Сибирь, говорят русские, это наша Австралия: каторжники и поселенцы. И как в США или Австралии, так и в Сибири есть то, что нужно называть культурным геноцидом. Коренные народы, туземцы и аборигены были согнаны, уничтожены или исчезли под тяжестью совершенно другого образа жизни.
…Наша программа, как обычно, чрезвычайно насыщенна, и не только по времени: множество визитов в день, многочисленные встречи, пресс-конференция, посещение школ, но и грандиозностью возникающих вопросов. Но возможно, еще больше эмоциями, вызываемыми воображением. В России все вас волнует чрезвычайно. Предполагается, что сегодня мы посетим одну из достопримечательностей советского периода: деревню ученых Академгородок, совершенно искусственное творение в глубине леса в тридцати километрах от Новосибирска. Но сначала нам хотят показать Железнодорожный музей. Это меня чрезвычайно радует, у меня страсть к поездам. Больше всего мне нравится путешествовать в вагоне (я комфортно себя ощущаю в Транссибирском экспрессе). Но к физическому удовольствию этого путешествия примешивается и другое, более тайное: поезд для меня — это живой символ того государственного устройства, которое я люблю, — Республики. Вместе со школой. Это именно они вывели из изоляции, как говорят сегодня, провинции Франции. Эту идею я формулирую впервые, но она во мне уже давно, я нашла подтверждение ей в книге Франсуазы Лорсери «Школа и этнический вызов: образование и интеграция».

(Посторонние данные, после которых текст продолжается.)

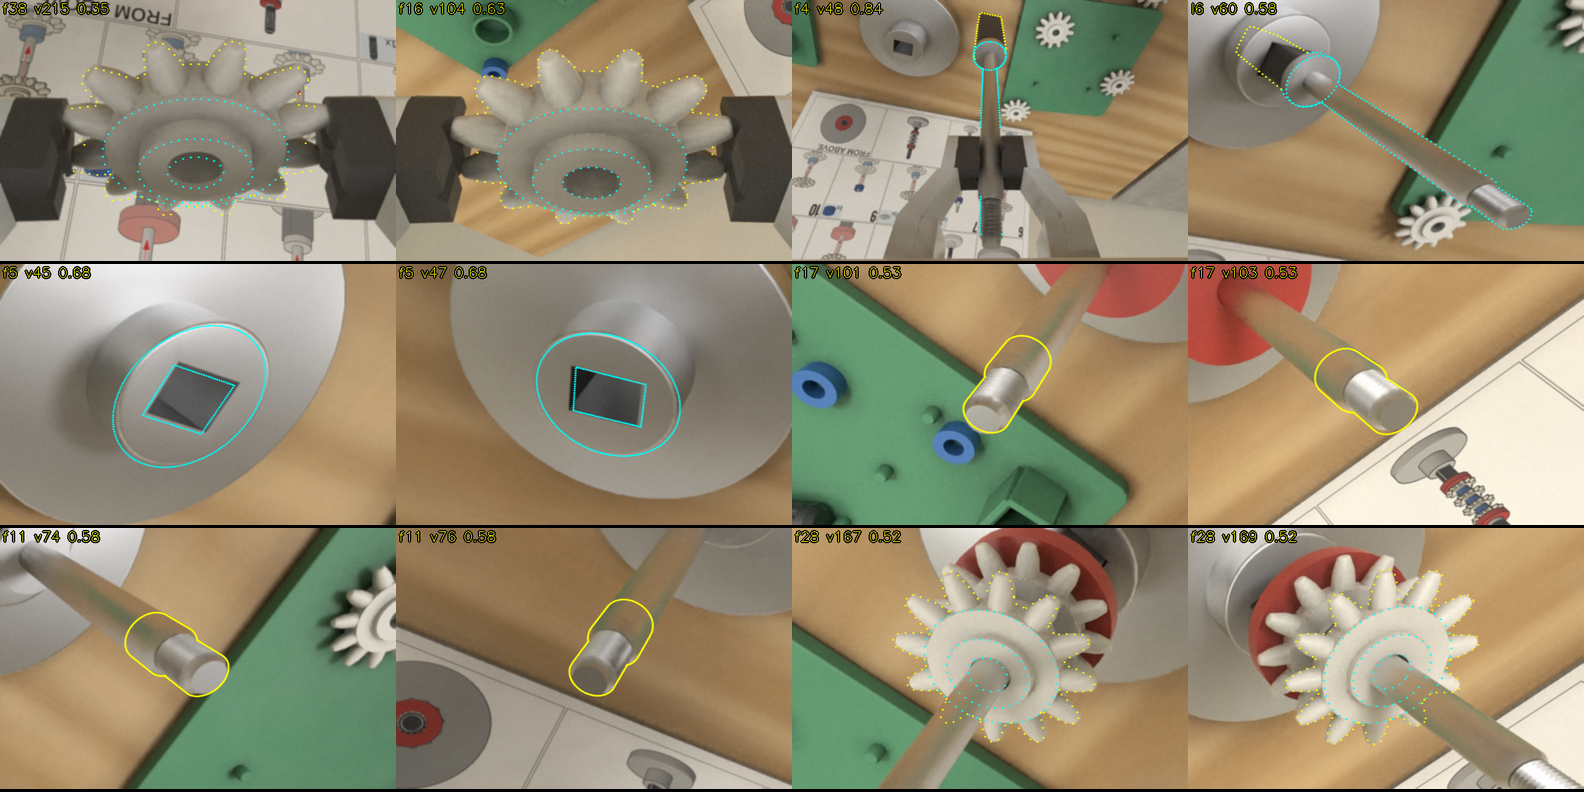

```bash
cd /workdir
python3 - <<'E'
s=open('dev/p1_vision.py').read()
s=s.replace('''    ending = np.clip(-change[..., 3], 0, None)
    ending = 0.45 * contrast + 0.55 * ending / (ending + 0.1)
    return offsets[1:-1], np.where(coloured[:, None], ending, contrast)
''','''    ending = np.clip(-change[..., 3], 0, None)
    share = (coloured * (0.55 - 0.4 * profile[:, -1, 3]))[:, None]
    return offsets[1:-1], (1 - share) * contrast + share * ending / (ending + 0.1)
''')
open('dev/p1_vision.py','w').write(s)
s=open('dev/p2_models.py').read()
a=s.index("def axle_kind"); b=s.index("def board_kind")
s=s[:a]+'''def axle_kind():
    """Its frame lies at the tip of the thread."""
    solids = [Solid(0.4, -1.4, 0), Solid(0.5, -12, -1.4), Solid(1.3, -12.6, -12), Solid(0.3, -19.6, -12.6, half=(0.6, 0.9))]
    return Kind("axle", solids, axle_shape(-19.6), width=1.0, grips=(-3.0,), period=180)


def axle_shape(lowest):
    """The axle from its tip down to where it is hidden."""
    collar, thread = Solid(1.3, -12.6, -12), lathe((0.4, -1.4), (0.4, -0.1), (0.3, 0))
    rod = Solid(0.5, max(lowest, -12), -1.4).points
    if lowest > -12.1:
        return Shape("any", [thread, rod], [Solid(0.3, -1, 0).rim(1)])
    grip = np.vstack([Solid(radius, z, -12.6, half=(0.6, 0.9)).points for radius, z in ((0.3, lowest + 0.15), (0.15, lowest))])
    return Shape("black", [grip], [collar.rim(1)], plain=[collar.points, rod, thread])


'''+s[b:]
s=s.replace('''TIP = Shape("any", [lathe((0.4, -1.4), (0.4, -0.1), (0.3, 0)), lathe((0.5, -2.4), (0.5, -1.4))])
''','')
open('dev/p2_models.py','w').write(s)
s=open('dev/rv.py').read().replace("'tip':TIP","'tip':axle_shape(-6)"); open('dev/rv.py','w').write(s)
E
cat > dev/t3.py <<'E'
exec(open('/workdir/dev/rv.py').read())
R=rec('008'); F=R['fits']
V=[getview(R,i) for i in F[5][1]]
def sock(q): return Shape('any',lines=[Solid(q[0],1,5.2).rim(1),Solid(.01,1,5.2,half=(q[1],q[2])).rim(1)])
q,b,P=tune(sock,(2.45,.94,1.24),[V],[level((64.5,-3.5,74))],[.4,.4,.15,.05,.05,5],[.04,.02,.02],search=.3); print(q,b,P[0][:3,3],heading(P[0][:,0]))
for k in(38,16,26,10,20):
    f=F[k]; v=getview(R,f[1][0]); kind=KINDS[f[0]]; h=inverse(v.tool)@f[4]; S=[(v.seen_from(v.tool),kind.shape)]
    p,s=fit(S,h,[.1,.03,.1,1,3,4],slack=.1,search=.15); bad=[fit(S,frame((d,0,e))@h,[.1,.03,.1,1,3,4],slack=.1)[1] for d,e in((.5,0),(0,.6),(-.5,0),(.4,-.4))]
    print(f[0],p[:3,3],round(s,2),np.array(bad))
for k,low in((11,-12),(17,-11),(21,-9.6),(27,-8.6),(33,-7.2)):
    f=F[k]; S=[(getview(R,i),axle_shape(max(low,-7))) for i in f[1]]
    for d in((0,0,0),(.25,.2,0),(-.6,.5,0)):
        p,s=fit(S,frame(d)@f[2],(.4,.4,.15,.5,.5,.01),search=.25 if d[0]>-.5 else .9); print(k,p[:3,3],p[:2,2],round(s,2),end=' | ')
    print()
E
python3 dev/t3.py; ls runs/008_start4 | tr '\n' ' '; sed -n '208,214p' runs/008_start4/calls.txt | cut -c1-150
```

Именно с железной дорогой, школой и воинской повинностью происходит в начале Третьей республики то, что Эжен Вебер называет «концом провинциализма»: национальное единство и национальное самосознание. Многие люди это смутно чувствуют со щемящим сердцем, когда больше не пользуются железнодорожным путем, когда закрывают школу: что-то от республиканской идеи теряется. Это то, что случилось, когда отменили военную службу, а школа превратилась в неопределенную «педагогическую услугу». Желание стать железнодорожным служащим или учителем не имело целью, как сейчас пренебрежительно говорят, обретение «обеспеченности и стабильной пенсии», а значило участие в прогрессе. Прогресс как следствие образования и экономического развития. То же самое было в и России. С тем же самым двойным смыслом. К тому же была чудесная техника, которая развивалась вместе с железной дорогой. Кто из детей страстно не любил паровозы!.. А воспоминания о движении сопротивления, о «рельсовой войне»…
Музей поездов растянулся на многие гектары на железнодорожных путях, по которым они больше никогда уже не поедут. Локомотивы разных эпох, перекрашенные в их оригинальные цвета: черный, ярко-красный, зеленый, часто отмеченные впереди красной звездой… Также и вагоны, начиная с самых старых и неудобных до роскошных апартаментов с велюровыми и шелковыми скамейками (но в них еще не было туалетов, как, впрочем, и отопления). Как везде, где есть техника и история, возникает много эмоций. В музейной витрине медали воинов Великой Отечественной войны. Я не могу не назвать здесь их имен: Николаев Василий Борисович, Трубников Иван Ефимович.
И опять на других перронах локомотивы разных лет, целые поезда с вагонами, надписями об их маршрутах. Между ними очень чистые широкие платформы. Слишком толстый слой краски придает им, как и старым кораблям, что-то вроде искусственной молодости. Но большая красная звезда, которая сияет впереди каждого паровоза, сохранила мистическую власть. Мирные, окончательно умолкшие, будто бы в витрине специализированного магазина модели больших, немного напыщенных игрушек в натуральную величину. Многие молодые пары приходят сфотографироваться перед ними или в салонах первых классов, украшенных тканями и занавесками…

Самое ценное, что я сохранила: пилотка из газеты, которую сделала по моей просьбе одна рабочая несколькими быстрыми и умелыми движениями. Я ее сфотографировала в зеркале нашего вагона. Я хотела подарить эту пилотку моему дяде, который водит локомотивы всю свою жизнь, сначала на угле, а затем на электротяге. Я много о нем думала в тот день, о его добром лице, его чувстве юмора, рабочей походке, лукавых анекдотах, о его желании петь.
Затем мы поехали в Академгородок. В момент, когда перед тобой предстает действительность, которая для тебя пока только мифическое название, убеждаешься в парадоксальности путешествий: то, что видишь своими глазами, не может заменить никакое чтение, и всегда в недостаточной степени пользуешься возможностью увидеть… Несмотря на добрую волю и компетентность наших гидов, всего, что удастся увидеть, будет недостаточно. И это неизбежно. Нужно было до отъезда работать с книгами и документацией… Но я также знаю и следующее: то, что меня тревожит во время путешествия, ничуть не омрачая ощущения полного счастья, найдет свое решение спустя несколько месяцев.